Roberto Panzarani, docente di psicologia delle organizzazioni presso l’Università dell’Aquila, ha affrontato l’argomento nel corso di un’intensa attività di formazione che ha coinvolto e continua coinvolgere, oltre al MIT di Boston, intellettuali, ricercatori e manager di tutto il mondo. “Gli strumenti della Società dell’Informazione accelerano i processi cognitivi, ampliano la necessità di continuo confronto e aggiornamento, fino a incidere sulle metodologie della formazione e della ricerca.

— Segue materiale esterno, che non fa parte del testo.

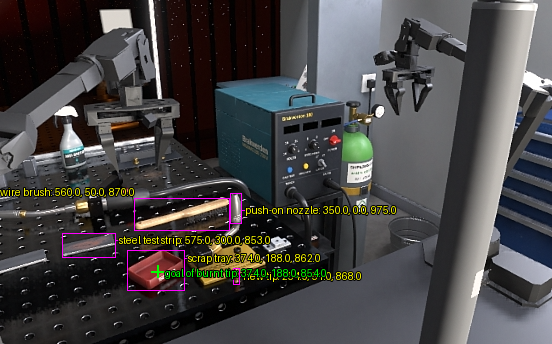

Cambia così il nostro rapporto con la conoscenza, la rete, in particolare, diviene un “turbo” del capitale relazionale, andando a comporre, assieme al capitale umano e organizzativo, le tre dimensioni dell’intangibile. Da questo trinomio dipende il vantaggio competitivo e quindi il successo delle imprese più innovative. Le tecniche della comunicazione digitale consentono la messa in comune delle intelligenze, permettendo di creare una sorta di koiné fondata su saperi, conoscenze ed esperienze diverse. L’intensità di questo network è l’unità di misura che può far comprendere la solidità del circuito conoscitivo. L’individuo – prosegue Panzarani – può sviluppare capacità di conoscenza, a condizione che sappia attribuire valore alle connessioni che si instaurano a più livelli. Ci accorgiamo, allora, che l’economica si intreccia fatalmente con i paradigmi della biologia, non è più la scienza dell’equilibrio, divenendo il campo di pertinenza dei processi di feed-back positivi, che si relazionano alle dimensioni convergenti della blur economy: la velocità, l’immaterialità, l’interconnessione.

L’affermarsi del paradigma digitale non genera fortunatamente solo un senso di disorientamento. Parallelamente sta crescendo il desiderio di ciascuno di capire più a fondo le leggi del mondo che ci circonda. Se pensiamo che non è tanto l’economia delle reti ad avere cambiato le carte in tavola – esisteva infatti anche un secolo fa – quanto le implicazioni economiche di Internet che, avendo una portata veramente rivoluzionaria, stanno obbligando ad aggiornare e a rivedere registri, tempi e linguaggi della formazione e della comunicazione scientifica, ci rendiamo conto che gli esiti di questa profonda rivoluzione, che scuote la società e il lavoro, sono ancora tutti da scrivere.